In sintesi, il nuovo Patto prevede controlli più severi sui migranti che arrivano nell’Unione europea, con procedure che dovrebbero essere rapide (e quindi spesso superficiali, riguardando persone nel bisogno), con centri di permanenza detentiva (che finora sono stati vere e proprie prigioni mal gestite) vicino alle frontiere, in modo da rendere più rapido il rimpatrio di chi non ha diritto ad alcuna forma di protezione e con un meccanismo di solidarietà obbligatorio per fornire aiuto agli stati membri con una forte e critica pressione migratoria.

I diritti umani, la dignità delle persone (sempre, specie se in stato di detenzione amministrativa), la particolare tutela da garantire ai minori e alle donne, le condizioni di accoglienza, rimangono quasi in sottofondo, quasi per dovere, per rispondere al Parlamento europeo che ha chiesto garanzie su un meccanismo di monitoraggio dei diritti fondamentali, sulle condizioni di accoglienza delle famiglie con bambini piccoli e sull’accesso alla consulenza legale gratuita per i migranti. 

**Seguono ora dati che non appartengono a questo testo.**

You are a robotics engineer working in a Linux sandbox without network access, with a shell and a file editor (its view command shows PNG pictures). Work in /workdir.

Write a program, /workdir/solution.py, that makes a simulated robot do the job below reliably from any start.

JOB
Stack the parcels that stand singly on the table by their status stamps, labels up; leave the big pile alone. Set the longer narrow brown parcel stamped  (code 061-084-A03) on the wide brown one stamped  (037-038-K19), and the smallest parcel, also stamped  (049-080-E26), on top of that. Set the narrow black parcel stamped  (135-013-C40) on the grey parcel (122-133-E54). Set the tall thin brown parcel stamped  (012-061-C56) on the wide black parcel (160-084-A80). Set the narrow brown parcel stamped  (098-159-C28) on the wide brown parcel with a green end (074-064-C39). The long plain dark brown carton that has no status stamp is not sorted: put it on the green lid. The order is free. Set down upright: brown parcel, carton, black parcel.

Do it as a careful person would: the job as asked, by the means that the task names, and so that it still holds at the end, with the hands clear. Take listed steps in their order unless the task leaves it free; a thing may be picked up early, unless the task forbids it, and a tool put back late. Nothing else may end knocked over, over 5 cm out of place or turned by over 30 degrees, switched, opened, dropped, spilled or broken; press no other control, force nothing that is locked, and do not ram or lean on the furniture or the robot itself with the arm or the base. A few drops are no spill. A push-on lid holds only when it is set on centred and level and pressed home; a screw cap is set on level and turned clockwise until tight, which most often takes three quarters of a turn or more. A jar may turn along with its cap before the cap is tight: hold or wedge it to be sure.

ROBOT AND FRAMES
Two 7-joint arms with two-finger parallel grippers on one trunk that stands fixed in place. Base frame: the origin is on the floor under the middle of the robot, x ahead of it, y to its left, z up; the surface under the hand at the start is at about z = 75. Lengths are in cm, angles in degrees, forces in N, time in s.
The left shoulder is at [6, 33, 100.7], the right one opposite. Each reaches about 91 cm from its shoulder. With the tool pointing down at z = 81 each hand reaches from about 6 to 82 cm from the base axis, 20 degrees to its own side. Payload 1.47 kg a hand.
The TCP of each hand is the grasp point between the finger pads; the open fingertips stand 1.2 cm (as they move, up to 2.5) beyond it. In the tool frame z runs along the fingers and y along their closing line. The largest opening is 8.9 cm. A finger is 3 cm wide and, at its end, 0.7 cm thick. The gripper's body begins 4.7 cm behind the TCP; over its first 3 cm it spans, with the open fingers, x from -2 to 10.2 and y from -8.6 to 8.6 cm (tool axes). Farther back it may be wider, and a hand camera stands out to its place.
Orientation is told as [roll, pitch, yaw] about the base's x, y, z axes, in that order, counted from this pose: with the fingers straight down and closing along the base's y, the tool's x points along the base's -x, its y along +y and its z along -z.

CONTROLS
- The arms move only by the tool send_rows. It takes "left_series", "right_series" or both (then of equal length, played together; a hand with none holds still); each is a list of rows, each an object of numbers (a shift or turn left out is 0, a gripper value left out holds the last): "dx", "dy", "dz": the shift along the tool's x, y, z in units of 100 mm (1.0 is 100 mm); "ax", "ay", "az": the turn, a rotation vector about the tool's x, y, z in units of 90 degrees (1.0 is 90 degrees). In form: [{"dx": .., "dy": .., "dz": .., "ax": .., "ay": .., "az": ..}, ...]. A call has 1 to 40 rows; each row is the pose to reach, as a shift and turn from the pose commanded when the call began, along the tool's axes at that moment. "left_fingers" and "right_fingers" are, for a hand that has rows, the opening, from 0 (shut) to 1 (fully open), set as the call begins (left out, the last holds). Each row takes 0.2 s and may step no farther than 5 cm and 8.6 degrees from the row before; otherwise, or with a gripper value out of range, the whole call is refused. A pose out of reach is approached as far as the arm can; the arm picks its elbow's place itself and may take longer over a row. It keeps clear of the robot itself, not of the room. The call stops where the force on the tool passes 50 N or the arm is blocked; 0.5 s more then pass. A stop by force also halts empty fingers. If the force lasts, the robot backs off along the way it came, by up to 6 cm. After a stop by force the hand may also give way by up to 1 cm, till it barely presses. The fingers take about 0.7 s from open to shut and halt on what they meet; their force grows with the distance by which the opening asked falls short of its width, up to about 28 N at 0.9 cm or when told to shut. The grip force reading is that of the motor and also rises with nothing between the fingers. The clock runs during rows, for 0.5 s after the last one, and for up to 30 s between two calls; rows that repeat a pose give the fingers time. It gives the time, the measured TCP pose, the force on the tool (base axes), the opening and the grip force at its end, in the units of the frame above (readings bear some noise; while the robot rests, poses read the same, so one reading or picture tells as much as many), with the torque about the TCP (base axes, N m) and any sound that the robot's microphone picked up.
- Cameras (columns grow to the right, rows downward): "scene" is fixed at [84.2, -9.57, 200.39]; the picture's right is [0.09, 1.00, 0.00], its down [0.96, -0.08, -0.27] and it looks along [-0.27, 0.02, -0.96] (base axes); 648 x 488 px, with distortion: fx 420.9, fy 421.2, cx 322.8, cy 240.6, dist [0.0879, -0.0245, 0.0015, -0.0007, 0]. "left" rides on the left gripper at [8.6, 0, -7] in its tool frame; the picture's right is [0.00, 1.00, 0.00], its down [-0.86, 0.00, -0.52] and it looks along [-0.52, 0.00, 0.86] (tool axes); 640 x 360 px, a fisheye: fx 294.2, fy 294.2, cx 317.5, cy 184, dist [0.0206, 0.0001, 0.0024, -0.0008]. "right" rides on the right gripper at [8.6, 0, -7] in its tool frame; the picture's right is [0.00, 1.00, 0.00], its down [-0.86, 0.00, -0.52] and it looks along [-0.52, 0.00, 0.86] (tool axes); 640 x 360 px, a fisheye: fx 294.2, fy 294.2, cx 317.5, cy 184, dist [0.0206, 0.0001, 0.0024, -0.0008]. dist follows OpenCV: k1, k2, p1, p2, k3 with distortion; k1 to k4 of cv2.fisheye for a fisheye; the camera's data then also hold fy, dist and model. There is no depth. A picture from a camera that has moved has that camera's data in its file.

Di accoglienza con criteri di umanità, di nuove regole per ingressi regolari in Europa per lavoro e studio, di migrazione circolare, di politiche attive di integrazione e di cittadinanza, di regolarizzazione di quanti già lavorano e studiano, di non discriminazione, di uscita dall’esclusivo approccio emergenziale e securitario, di narrazione e discorso pubblico parziali e lacunosi… di tutto questo il Parlamento e le Istituzioni europee quando si faranno carico come Unione e non più come insieme di singoli Stati, ciascuno a vista limitata ai propri confini? 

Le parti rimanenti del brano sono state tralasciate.